What do you love about this book and when did you first read it?

Dorothy Ellen Palmer:

It’s nearly twenty years since I first read Jane Urquhart’s third novel, Away, published in 1993. Today’s research documents that it earned the Trillium Award, stood as a finalist for the Dublin Literary Award, and reigned on The Globe and Mail’s national bestseller list for 132 weeks, the longest of any Canadian book. But beyond critical and popular acclaim, Away has stayed with me in all the years since for more personal reasons. It offers the same lingering pleasure as when I close my eyes on the coldest day in February and recall the scent of last summer’s roses.

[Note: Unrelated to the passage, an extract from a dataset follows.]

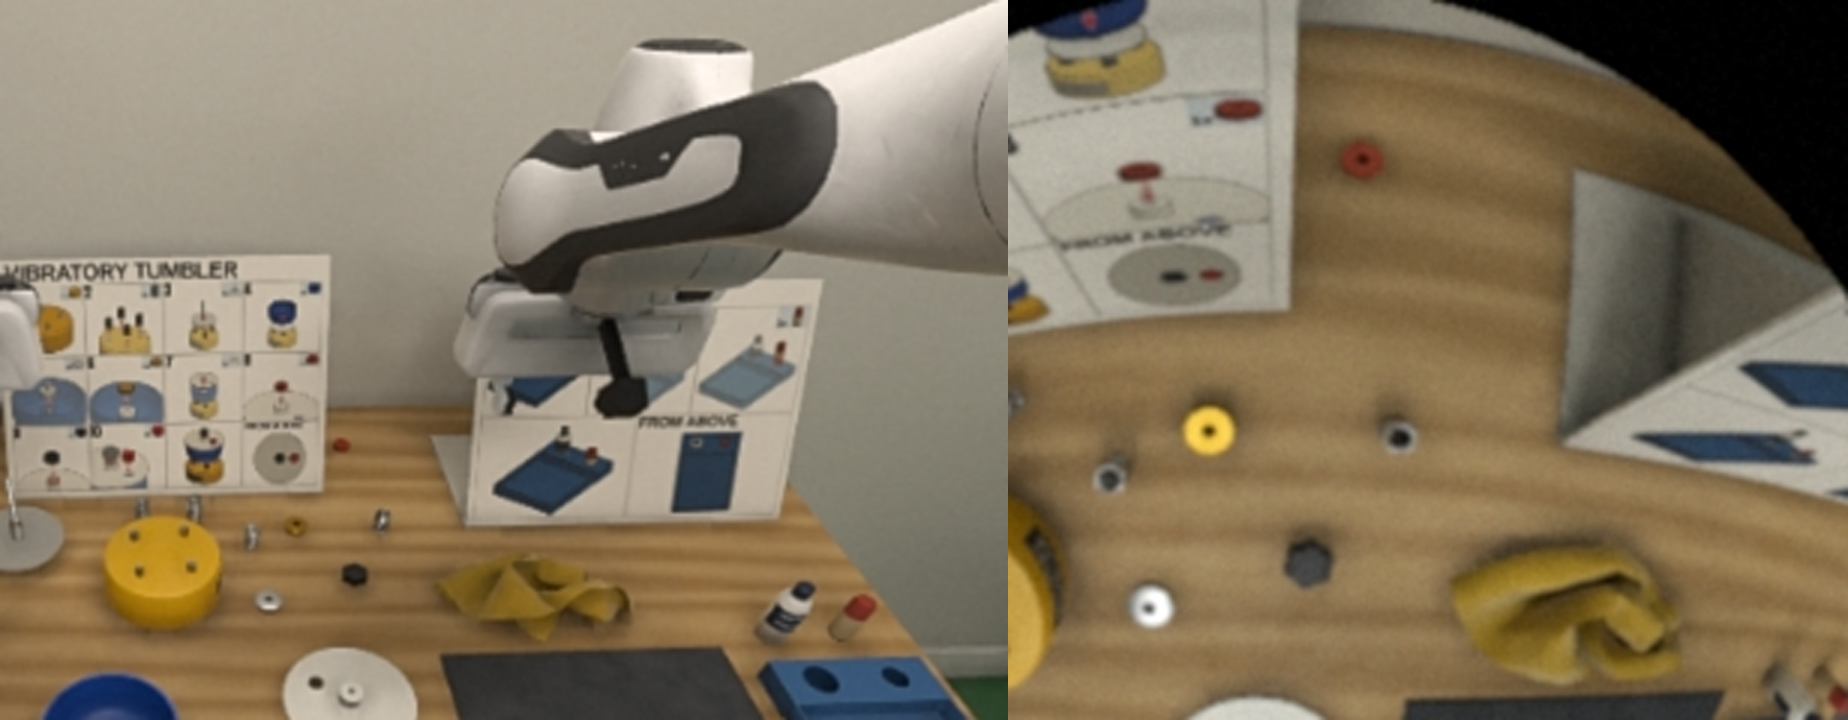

What I loved about this book the first time I read it in 1993 were two things. Firstly, it was an unabashedly Canadian saga, travelling grandly through vast spans of geography and three generations of women’s lives with a literary confidence that theirs was a tale worth telling. Secondly, it was a romance that debunked romance. I read it at a time when my own life was fraught with romantic change, and its over-arcing sense of loss, its tender rendering of the utter fragility of life, of how opportunities missed or taken shape the entirety of our lives is still current today, despite two intervening decades.

I had the pleasure in my years as a high school teacher to introduce many students to the story of Mary, Esther and Eileen, and like to think that many of that younger generation of readers will remember it for their own reasons, will tie it to the loves and the losses of their own lives, and be remembering it themselves some twenty years hence.


Dorothy Ellen Palmer was conceived in Hurricane Hazel, adopted at three, and taught high school for 23 years before retiring to the real work of writing. When Fenelon Falls (Coach House Press, 2010), set in cottage country in the summer of 1969, is her first novel. She is currently at work on Kerfuffle, the story of a Toronto Improv troupe making sense and nonsense of the G20 of summer 2010. Most recently, she had the pleasure to be the October Writer in Residence at Open Book and to feature in "Bastards and Bullies", an interview in January’s Herizons magazine by Niranjana Iyer, author of the amazing blog, Brown Paper.